Monday, Apr. 23, 1956

Corporal's Inferno

THE CROSS OF IRON (456 pp.)--Willi Heinrich--Bobbs-Merrill ($4.50).

The war novelists are getting their second wind. In two months, half a dozen or so tales of combat action have seen print. The latest, a German entry titled The Cross of Iron, is the most savagely powerful portraiture of men at war on the eastern front since Theodor Plievier's Stalingrad. Possibly because they belonged to the winning side, U.S. writers tend to see war as a personality-developing experience in which a man can forge his own identity. As a loser, the German writer must salvage for his hero both identity and meaning from a lost cause pursued beyond any rational hope of victory. Thus, in The Cross of Iron, furious hand-to-hand fighting in bunkers, forests and streets forms part of a larger drama, a kind of existential tragedy of the absurdity of certain human situations.

A Cork for Svengali. The time is after Stalingrad; the place is the Black Sea area. The German situation is hopeless, and the task of Corporal Rolf Steiner's wounded platoon is near-suicidal. Its job is to stay behind as a rearguard while the rest of the battalion withdraws. In the fluid state of the front, this means only one thing, that the hapless platoon will soon be a cork abob in a sea of Russians. The platoon has small faith in its chances, but believes mesmerically in Corporal Steiner, who has assumed command from his wounded sergeant. Steiner is one of those incurably homeless men to whom gunpowder is oxygen, and war is a kind of inner peace. A maverick with a tongue like barbed wire, he is sloppy, insolent and broody, but a soldier's soldier when it counts, and a Svengali to his men.

Steiner's platoon is a batch of human putty. Among them are: trusty, pipe-smoking Schnurrbart, a born second-in-command; Dietz, a mamma's boy with the puppy-dog look; Dorn, an overage misclassified philosophy professor; Kern, a blowhard rookie; and Zoll, a pornography-minded tub of lard. "Anyone who gives out is going to be left behind," Steiner warns them. When their rations give out, Steiner tells them to eat tree bark, but he also shares the last of his own rations. When Dietz is critically wounded in a night skirmish, it is Steiner who holds the dying boy's hand to comfort him. Snaking their way back toward their own lines, the men capture an unarmed Russian women's mortar group. Zoll rapes one of the women. Steiner leaves him behind to be castrated and stomped to death by her avenging sisters in one of the more horrifying scenes in a book that is rarely short on horror.

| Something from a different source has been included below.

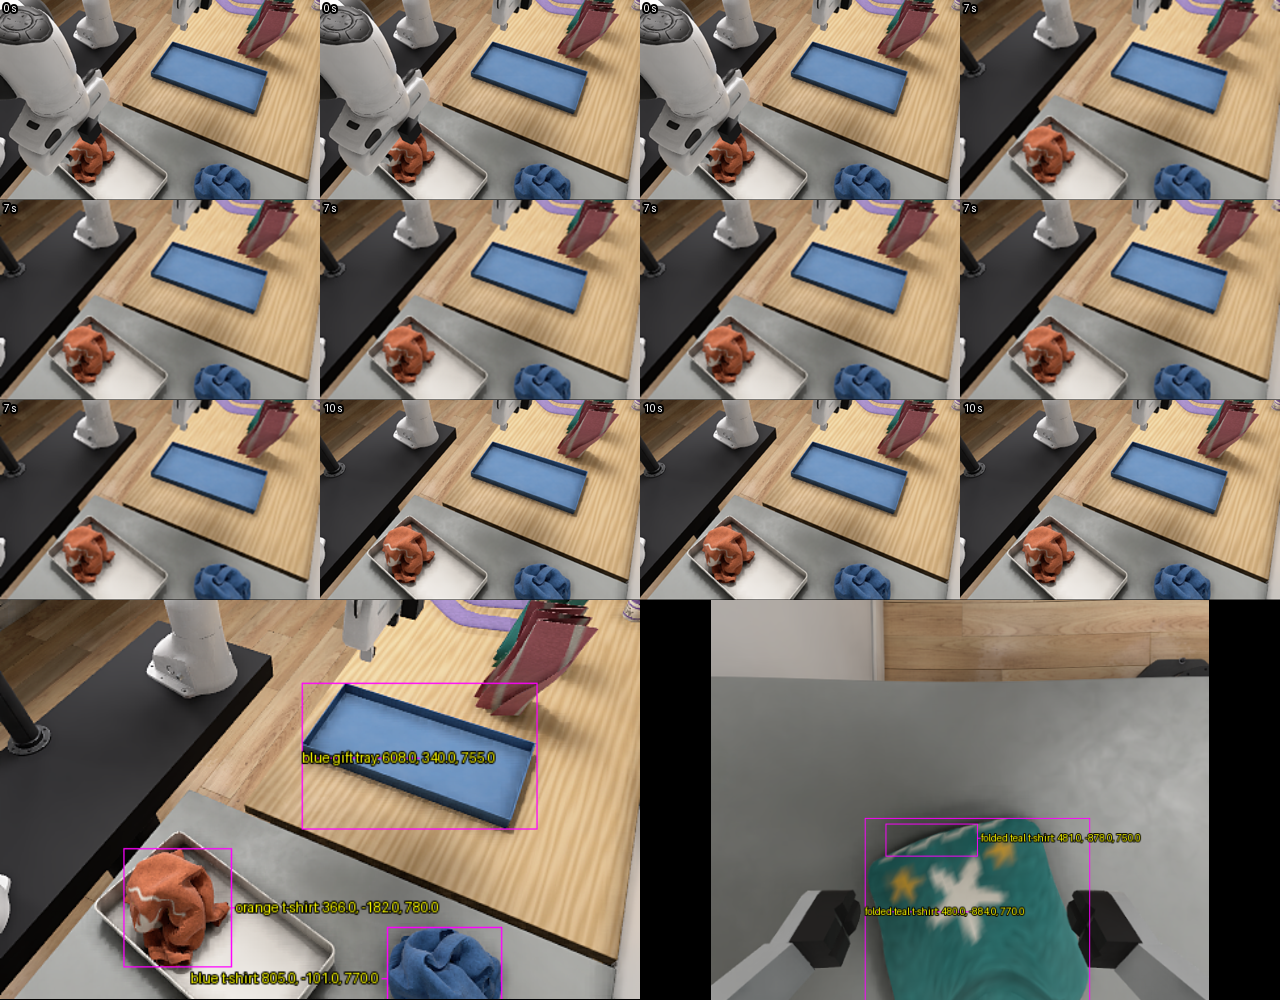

One for a Decoy. Wearing the women's uniforms, Steiner and his men surprise four Russian front-line bunker crews, tommy-gun all of their sleepy-eyed occupants, except for one whom they use as a decoy in crossing over to their unbelieving buddies. Steiner is made a sergeant on the spot and gets a furlough, but all he and his men have really won is a brief reprieve, not a full pardon from death. The whole crumbling German front is itself a rearguard desperately parrying Russian advances and encirclements.

Out of the near-senseless attacks and counterattacks, Author Heinrich has his hero make two kinds of sense. One is the unspoken sense of togetherness in the brotherhood of suffering, or as Steiner tries to put it, "By himself a man is scrap iron." The other is that courage has a logic (or a lunacy) all its own: "To fight for a conviction does not require heroism. Heroism begins where the meaninglessness of the sacrifice remains the last, only message the dead can leave behind." You Mustn't Bawl. The simple footslogger passes this test best in The Cross of Iron. Novelist Heinrich's officers are petty martinets, Nazi careerists, or weary Wehrmacht regulars who have long since sent their consciences on permanent leave. Steiner tangles with one of them, his Fuehrer-minded C.O., and exposes him for the cowardly lump of jelly he is. In the meantime even the old soldiers die. Dorn and Kern are blasted to shapeless pulp by artillery shells. Schnurrbart is mistakenly murdered by a homosexual German officer settling a private score. It is a quiet day on the eastern front when a stray Russian shell catches Steiner. "Why are you bawling?" he asks the only old platoon member left to mourn him. "You're the last noncom. You mustn't bawl."

Willi Heinrich, 35, has written this first novel with the passionate intensity of a man plucking shell fragments out of his own memory. A corporal himself in a

German infantry division, he marched across 8,000 miles of Russian soil, was severely wounded five times, saw his division lose twelve times its original manpower. In The Cross of Iron, Heinrich does what a good war novelist should and few can. He makes the private inferno of his war roar all over again, but as if for the very first time and for all men.